2)      L’article 3, paragraphe 1, et l’article 17 du règlement no 2201/2003 doivent être interprétés en ce sens que, dans une situation telle que celle en cause au principal, la circonstance que le couple dont la dissolution du mariage est demandée a un enfant mineur n’est pas pertinente pour déterminer la juridiction compétente pour statuer sur la demande en divorce. La juridiction de l’État membre de la nationalité commune des époux, saisie par le requérant, étant compétente pour statuer sur cette demande en vertu de l’article 3, paragraphe 1, sous b), de ce règlement, cette juridiction ne saurait, même en l’absence d’accord des parties à ce sujet, soulever une exception d’incompétence internationale.
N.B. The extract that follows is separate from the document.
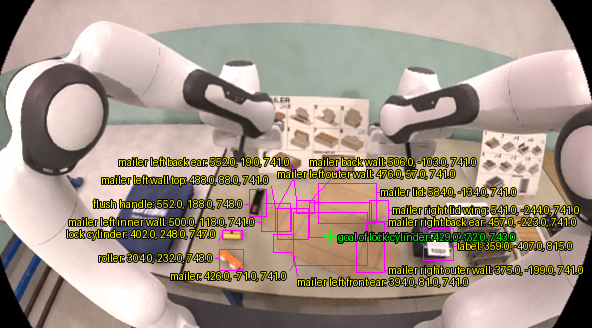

3)      L’article 12, paragraphe 1, sous b), du règlement no 2201/2003 doit être interprété en ce sens que, lorsqu’une juridiction de l’État membre de la nationalité commune des époux, saisie par le requérant, est compétente pour statuer en matière de divorce sur le fondement de l’article 3, paragraphe 1, sous b), du règlement no 2201/2003, la condition relative à l’acceptation de la compétence prévue à cet article 12, paragraphe 1, sous b), ne saurait être considérée comme remplie dès lors que la procédure n’a pas pour objet la responsabilité parentale et que le défendeur n’a pas comparu. Dans cette situation, la juridiction saisie, compétente pour statuer sur le divorce des époux, n’est pas compétente, en vertu de cet article 12, paragraphe 1, sous b), et de l’article 3, sous d), du règlement (CE) no 4/2009 du Conseil, du 18 décembre 2008, relatif à la compétence, la loi applicable, la reconnaissance et l’exécution des décisions et la coopération en matière d’obligations alimentaires, pour statuer sur des questions portant, respectivement, sur la responsabilité parentale et sur l’obligation alimentaire à l’égard de l’enfant concerné.

4)      La notion de « responsabilité parentale », au sens du règlement no 2201/2003, doit être interprétée en ce sens qu’elle couvre les décisions relatives, notamment, au droit de garde et à la résidence de l’enfant, mais qu’elle ne comprend pas la contribution des parents aux dépenses nécessaires pour le développement et l’éducation de l’enfant, laquelle relève de la notion d’« obligation alimentaire » et entre dans le champ d’application du règlement no 4/2009.

Signatures


*      Langue de procédure : le roumain.